The key to the Scorpions' success, according to analysts, is its team approach, with a prosecutor, investigator and analyst working together from the beginning of any investigation until the end, so that the evidence needed to prove a crime is never overlooked. Scorpions spokesman, Tlali Tlali, said the "troika" approach is unique to South Africa.

"From day one, you sit with each other and work out what needs to be done. You have constant feedback," said Andrea Kasiram, who has been a prosecutor for 12 years and at 37 is one of the youngest of the Scorpion's senior managers. "This process is so different from normal investigations and prosecutions in the South African criminal justice system used in various courts. I was a (conventional) prosecutor. That methodology doesn't work. I know that methodology, I came from there."

More than 90 percent of callers in a recent South African television station poll supported the Scorpions. In contrast, 48 percent of South Africans believe that most police are corrupt and only 22 percent trust the police and military, according to opinion polls. One survey of police showed that even the police do not trust the police: Ninety-two percent of officers think police corruption is a serious problem.
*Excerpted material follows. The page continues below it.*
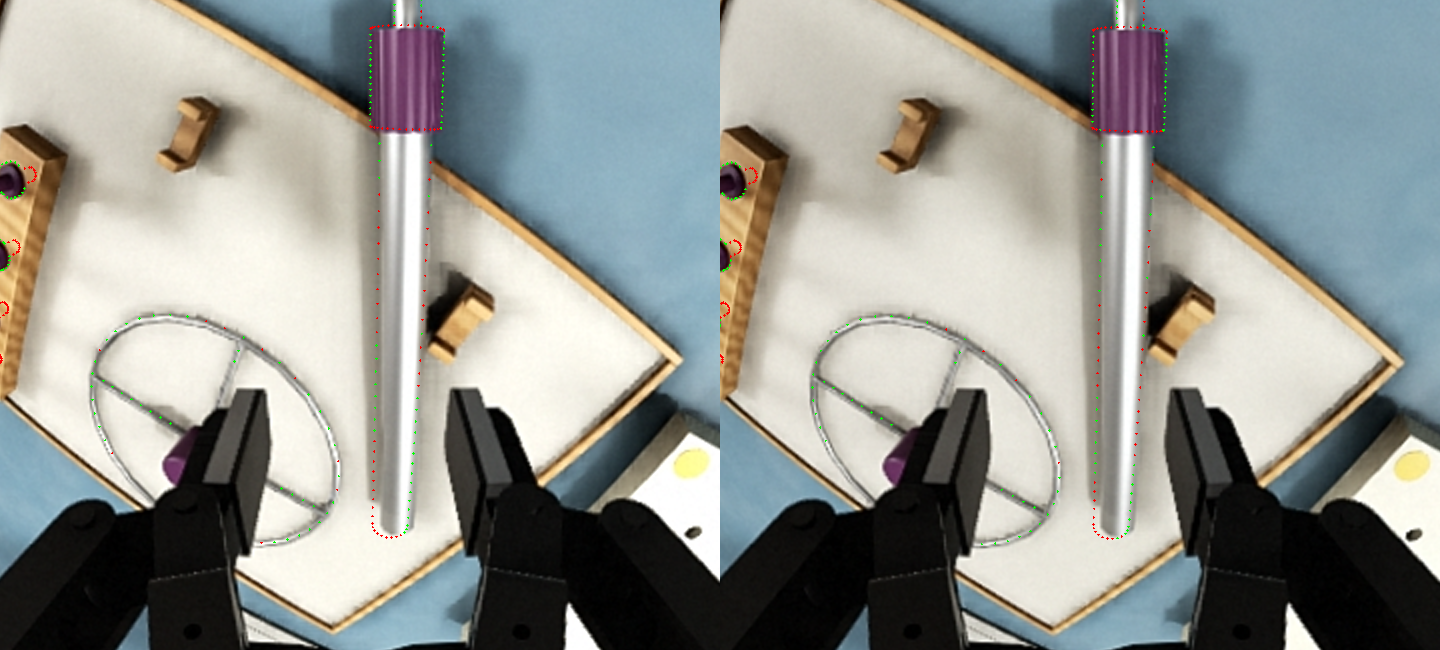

Kasiram was one of the Scorpions' early recruits. A police officer's daughter in a small town in apartheid South Africa, she used to go to court with her father. "That's the one I want to be," she thought, looking at the prosecutor laying out a person's crimes.

But in the murky chaos of the criminal justice system, putting crooks in jail turned out to be difficult. Often, as a conventional prosecutor, she had not received evidence from police that she needed.

The Scorpions, Kasiram said, work long hours, but love their jobs and are more often successful than police. According to Redpath, of 500,000 cases sent to prosecutors by police each year, about 200,000 are returned for want of evidence.

"When I get my conviction, I get immense joy from putting the correct facts before the court," said Kasiram, a petite, pin-neat woman of Indian descent. "I'm a prosecutor and not a persecutor. I have to see that justice is done. That is my passion."

Despite its success, the Scorpions have been plagued with controversy. Conspiracy theories made the rounds that they spied for foreign governments or promoted an apartheid era old guard.

After the December ruling party vote, the unit is seen by analysts as the first high-profile victim in a battle between two opposing ANC factions: the new party leadership - the Zuma camp and President Thabo Mbeki's faction that still runs the government.

A parliamentary vote is still required to dismantle the unit, but the ANC has the numbers. Safety and Security Minister Charles Nqakula said this month that the unit would be dissolved and replaced by a "better" police unit.

Leading financial daily Business Day condemned the move in a front-page editorial: "Disgrace does not begin to describe the decision ... to disband the Scorpions. It is hard to imagine the damage this action will do to our reputation as a sensible country."

"There is a number of politicians who have a vested interest in seeing the demise of the Scorpions," said Colm Allan of an independent analytical group monitoring government accountability. He said 18 percent to 20 percent of the ANC's national executive committee, elected in December, has been investigated or prosecuted by the Scorpions.